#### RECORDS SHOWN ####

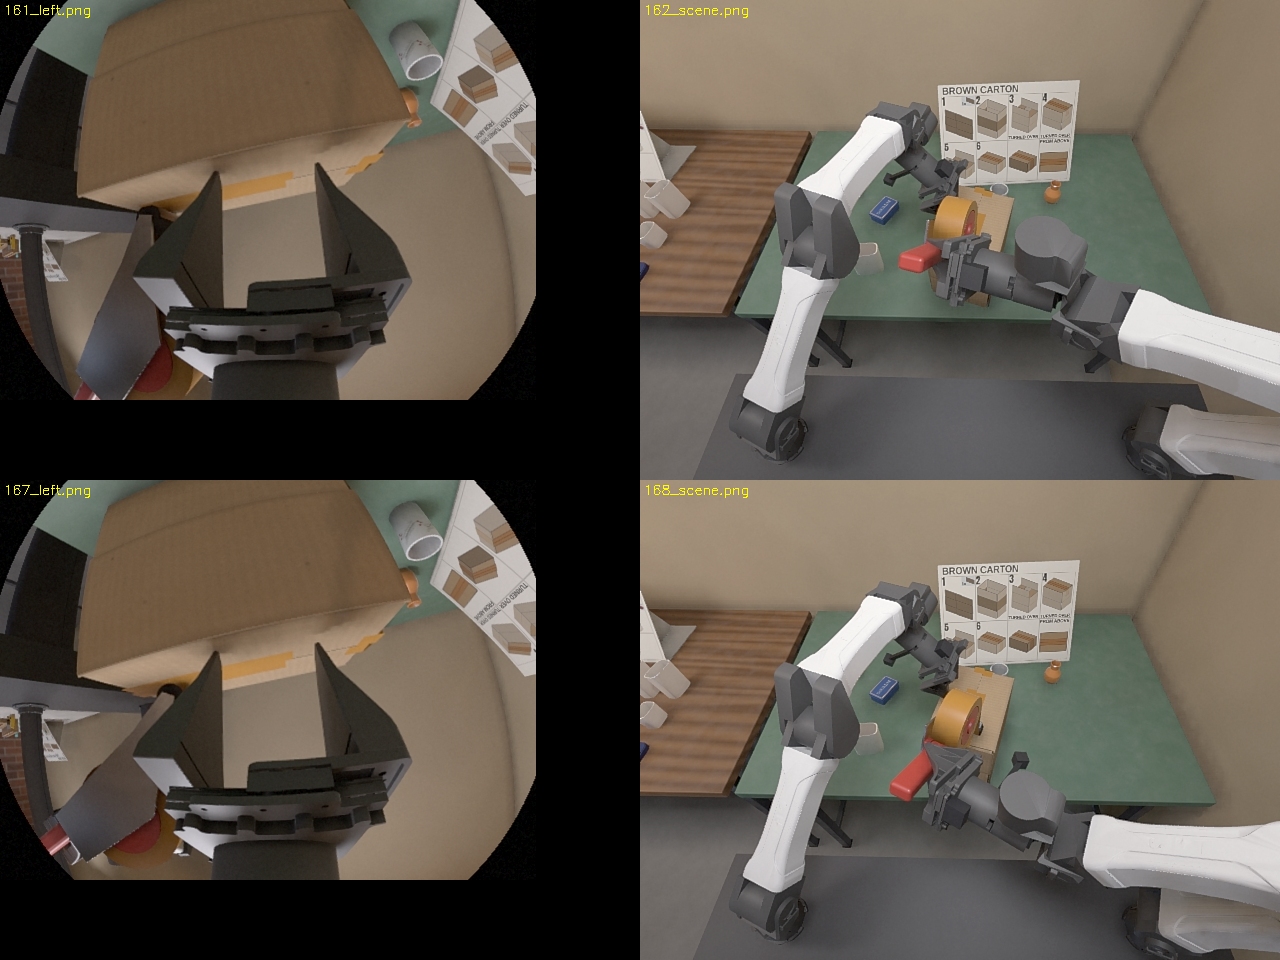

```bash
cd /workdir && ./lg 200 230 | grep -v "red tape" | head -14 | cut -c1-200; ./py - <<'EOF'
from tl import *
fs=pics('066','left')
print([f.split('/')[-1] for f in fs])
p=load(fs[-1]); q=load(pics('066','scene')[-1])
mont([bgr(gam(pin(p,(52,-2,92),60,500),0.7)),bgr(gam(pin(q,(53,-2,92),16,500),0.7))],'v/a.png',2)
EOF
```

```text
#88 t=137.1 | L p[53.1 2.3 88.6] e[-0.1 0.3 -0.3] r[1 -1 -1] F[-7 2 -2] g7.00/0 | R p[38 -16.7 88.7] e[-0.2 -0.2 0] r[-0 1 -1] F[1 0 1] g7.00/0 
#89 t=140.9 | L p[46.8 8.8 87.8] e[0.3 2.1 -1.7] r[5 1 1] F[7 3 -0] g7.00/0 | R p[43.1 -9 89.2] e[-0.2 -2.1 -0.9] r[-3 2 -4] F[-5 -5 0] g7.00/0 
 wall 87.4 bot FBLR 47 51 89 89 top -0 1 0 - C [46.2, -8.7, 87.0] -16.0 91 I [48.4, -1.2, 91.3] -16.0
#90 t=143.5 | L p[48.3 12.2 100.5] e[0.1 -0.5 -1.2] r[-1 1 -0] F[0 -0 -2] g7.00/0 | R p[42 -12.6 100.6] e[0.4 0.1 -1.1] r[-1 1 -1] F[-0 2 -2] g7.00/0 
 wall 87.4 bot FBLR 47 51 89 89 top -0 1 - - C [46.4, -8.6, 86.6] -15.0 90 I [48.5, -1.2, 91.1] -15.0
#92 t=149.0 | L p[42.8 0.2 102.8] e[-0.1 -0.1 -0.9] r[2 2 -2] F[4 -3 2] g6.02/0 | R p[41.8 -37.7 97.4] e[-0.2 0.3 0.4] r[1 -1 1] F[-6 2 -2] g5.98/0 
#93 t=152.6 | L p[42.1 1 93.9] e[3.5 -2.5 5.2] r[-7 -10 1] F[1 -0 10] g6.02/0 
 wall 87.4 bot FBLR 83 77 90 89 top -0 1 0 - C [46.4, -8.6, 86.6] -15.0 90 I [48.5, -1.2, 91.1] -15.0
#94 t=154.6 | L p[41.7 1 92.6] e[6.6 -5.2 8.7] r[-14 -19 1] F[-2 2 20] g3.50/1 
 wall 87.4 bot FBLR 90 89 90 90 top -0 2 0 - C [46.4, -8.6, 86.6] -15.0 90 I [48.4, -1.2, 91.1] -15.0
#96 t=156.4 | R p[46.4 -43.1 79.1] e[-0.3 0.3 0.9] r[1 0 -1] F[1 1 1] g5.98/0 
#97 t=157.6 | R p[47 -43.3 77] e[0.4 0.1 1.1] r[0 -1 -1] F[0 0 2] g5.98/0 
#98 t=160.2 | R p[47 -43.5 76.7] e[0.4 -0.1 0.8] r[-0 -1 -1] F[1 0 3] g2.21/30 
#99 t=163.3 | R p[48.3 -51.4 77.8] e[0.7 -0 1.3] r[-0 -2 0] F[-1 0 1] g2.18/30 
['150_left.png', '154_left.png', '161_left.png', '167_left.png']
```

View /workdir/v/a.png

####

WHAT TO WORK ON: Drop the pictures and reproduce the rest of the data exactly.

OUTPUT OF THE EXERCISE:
```bash
cd /workdir && ./lg 200 230 | grep -v "red tape" | head -14 | cut -c1-200; ./py - <<'EOF'
from tl import *
fs=pics('066','left')
print([f.split('/')[-1] for f in fs])
p=load(fs[-1]); q=load(pics('066','scene')[-1])
mont([bgr(gam(pin(p,(52,-2,92),60,500),0.7)),bgr(gam(pin(q,(53,-2,92),16,500),0.7))],'v/a.png',2)
EOF
```

```text
#88 t=137.1 | L p[53.1 2.3 88.6] e[-0.1 0.3 -0.3] r[1 -1 -1] F[-7 2 -2] g7.00/0 | R p[38 -16.7 88.7] e[-0.2 -0.2 0] r[-0 1 -1] F[1 0 1] g7.00/0 
#89 t=140.9 | L p[46.8 8.8 87.8] e[0.3 2.1 -1.7] r[5 1 1] F[7 3 -0] g7.00/0 | R p[43.1 -9 89.2] e[-0.2 -2.1 -0.9] r[-3 2 -4] F[-5 -5 0] g7.00/0 
 wall 87.4 bot FBLR 47 51 89 89 top -0 1 0 - C [46.2, -8.7, 87.0] -16.0 91 I [48.4, -1.2, 91.3] -16.0
#90 t=143.5 | L p[48.3 12.2 100.5] e[0.1 -0.5 -1.2] r[-1 1 -0] F[0 -0 -2] g7.00/0 | R p[42 -12.6 100.6] e[0.4 0.1 -1.1] r[-1 1 -1] F[-0 2 -2] g7.00/0 
 wall 87.4 bot FBLR 47 51 89 89 top -0 1 - - C [46.4, -8.6, 86.6] -15.0 90 I [48.5, -1.2, 91.1] -15.0
#92 t=149.0 | L p[42.8 0.2 102.8] e[-0.1 -0.1 -0.9] r[2 2 -2] F[4 -3 2] g6.02/0 | R p[41.8 -37.7 97.4] e[-0.2 0.3 0.4] r[1 -1 1] F[-6 2 -2] g5.98/0 
#93 t=152.6 | L p[42.1 1 93.9] e[3.5 -2.5 5.2] r[-7 -10 1] F[1 -0 10] g6.02/0 
 wall 87.4 bot FBLR 83 77 90 89 top -0 1 0 - C [46.4, -8.6, 86.6] -15.0 90 I [48.5, -1.2, 91.1] -15.0
#94 t=154.6 | L p[41.7 1 92.6] e[6.6 -5.2 8.7] r[-14 -19 1] F[-2 2 20] g3.50/1 
 wall 87.4 bot FBLR 90 89 90 90 top -0 2 0 - C [46.4, -8.6, 86.6] -15.0 90 I [48.4, -1.2, 91.1] -15.0
#96 t=156.4 | R p[46.4 -43.1 79.1] e[-0.3 0.3 0.9] r[1 0 -1] F[1 1 1] g5.98/0 
#97 t=157.6 | R p[47 -43.3 77] e[0.4 0.1 1.1] r[0 -1 -1] F[0 0 2] g5.98/0 
#98 t=160.2 | R p[47 -43.5 76.7] e[0.4 -0.1 0.8] r[-0 -1 -1] F[1 0 3] g2.21/30 
#99 t=163.3 | R p[48.3 -51.4 77.8] e[0.7 -0 1.3] r[-0 -2 0] F[-1 0 1] g2.18/30 
['150_left.png', '154_left.png', '161_left.png', '167_left.png']
```

View /workdir/v/a.png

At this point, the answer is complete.